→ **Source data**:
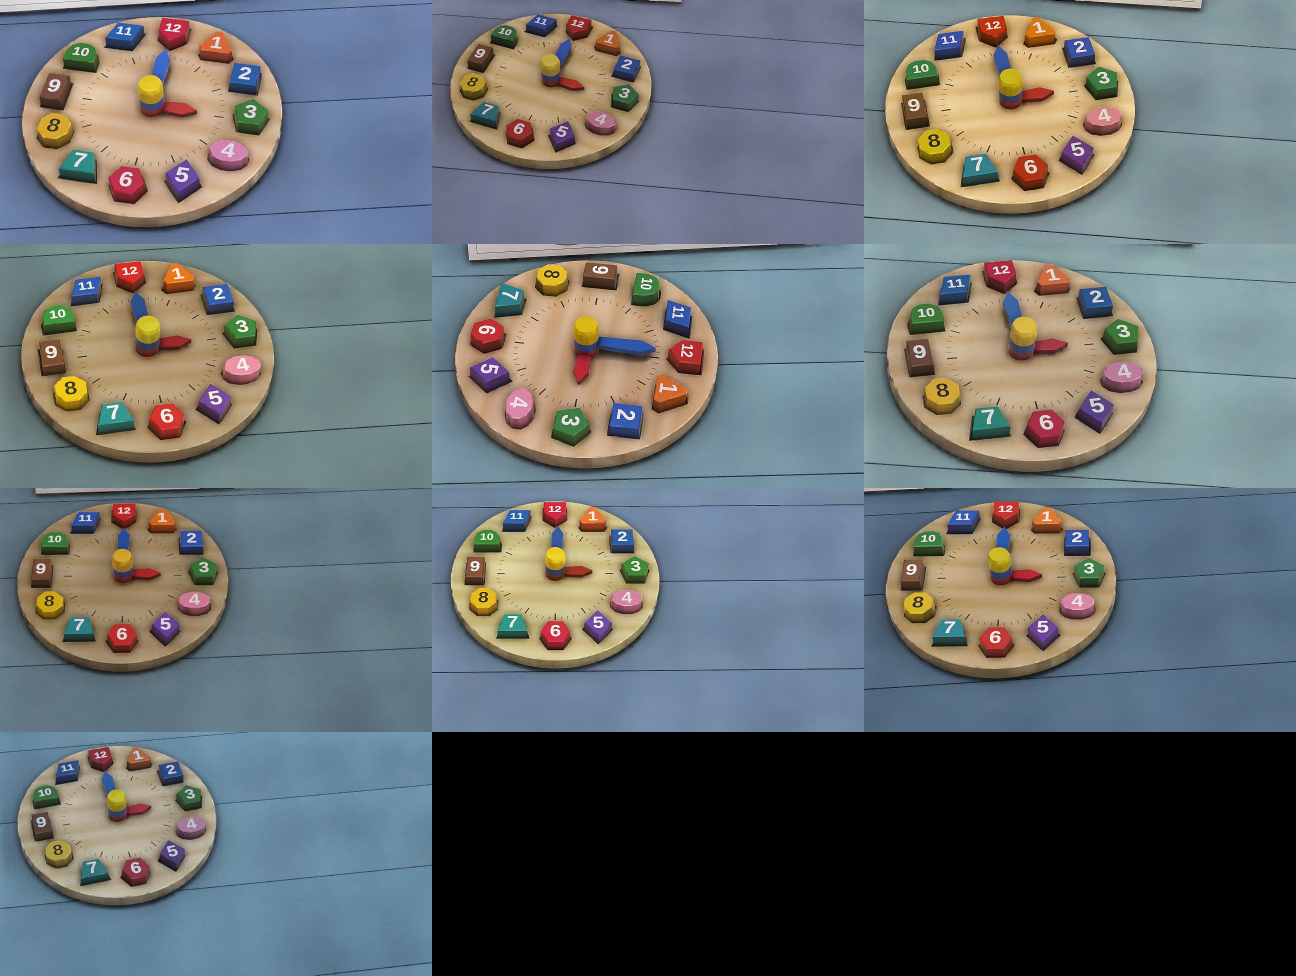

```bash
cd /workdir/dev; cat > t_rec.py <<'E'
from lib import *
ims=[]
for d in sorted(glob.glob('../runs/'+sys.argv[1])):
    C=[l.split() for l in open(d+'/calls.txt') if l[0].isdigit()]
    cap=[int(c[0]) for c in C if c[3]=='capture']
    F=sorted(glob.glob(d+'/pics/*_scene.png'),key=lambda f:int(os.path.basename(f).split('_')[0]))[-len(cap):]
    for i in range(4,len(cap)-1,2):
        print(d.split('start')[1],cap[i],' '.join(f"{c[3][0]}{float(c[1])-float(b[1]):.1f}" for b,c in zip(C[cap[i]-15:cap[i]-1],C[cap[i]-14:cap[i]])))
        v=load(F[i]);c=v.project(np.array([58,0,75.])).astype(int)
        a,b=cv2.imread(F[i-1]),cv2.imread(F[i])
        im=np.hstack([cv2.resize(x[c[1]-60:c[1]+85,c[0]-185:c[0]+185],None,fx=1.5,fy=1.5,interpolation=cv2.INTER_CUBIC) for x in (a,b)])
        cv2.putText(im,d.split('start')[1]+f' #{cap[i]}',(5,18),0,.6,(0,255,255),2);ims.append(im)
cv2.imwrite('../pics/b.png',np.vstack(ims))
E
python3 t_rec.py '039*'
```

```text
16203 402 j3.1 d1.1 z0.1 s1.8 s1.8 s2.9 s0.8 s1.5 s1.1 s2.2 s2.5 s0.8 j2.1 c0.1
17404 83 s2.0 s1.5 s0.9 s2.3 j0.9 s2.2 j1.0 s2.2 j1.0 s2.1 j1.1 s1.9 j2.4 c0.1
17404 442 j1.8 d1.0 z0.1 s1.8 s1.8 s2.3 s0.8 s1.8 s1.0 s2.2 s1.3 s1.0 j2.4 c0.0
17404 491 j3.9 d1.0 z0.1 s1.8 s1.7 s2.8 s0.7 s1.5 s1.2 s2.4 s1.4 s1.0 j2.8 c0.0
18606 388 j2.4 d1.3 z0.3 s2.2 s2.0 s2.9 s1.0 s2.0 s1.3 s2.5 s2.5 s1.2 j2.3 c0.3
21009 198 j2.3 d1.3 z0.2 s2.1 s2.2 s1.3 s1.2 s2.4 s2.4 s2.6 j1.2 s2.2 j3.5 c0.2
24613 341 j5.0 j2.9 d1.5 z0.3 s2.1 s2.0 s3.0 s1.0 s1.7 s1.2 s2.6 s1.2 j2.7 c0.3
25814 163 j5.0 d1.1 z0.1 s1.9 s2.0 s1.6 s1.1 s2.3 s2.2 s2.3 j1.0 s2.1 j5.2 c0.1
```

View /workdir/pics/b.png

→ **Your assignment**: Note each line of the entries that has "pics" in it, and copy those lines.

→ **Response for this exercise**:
    F=sorted(glob.glob(d+'/pics/*_scene.png'),key=lambda f:int(os.path.basename(f).split('_')[0]))[-len(cap):]
cv2.imwrite('../pics/b.png',np.vstack(ims))
View /workdir/pics/b.png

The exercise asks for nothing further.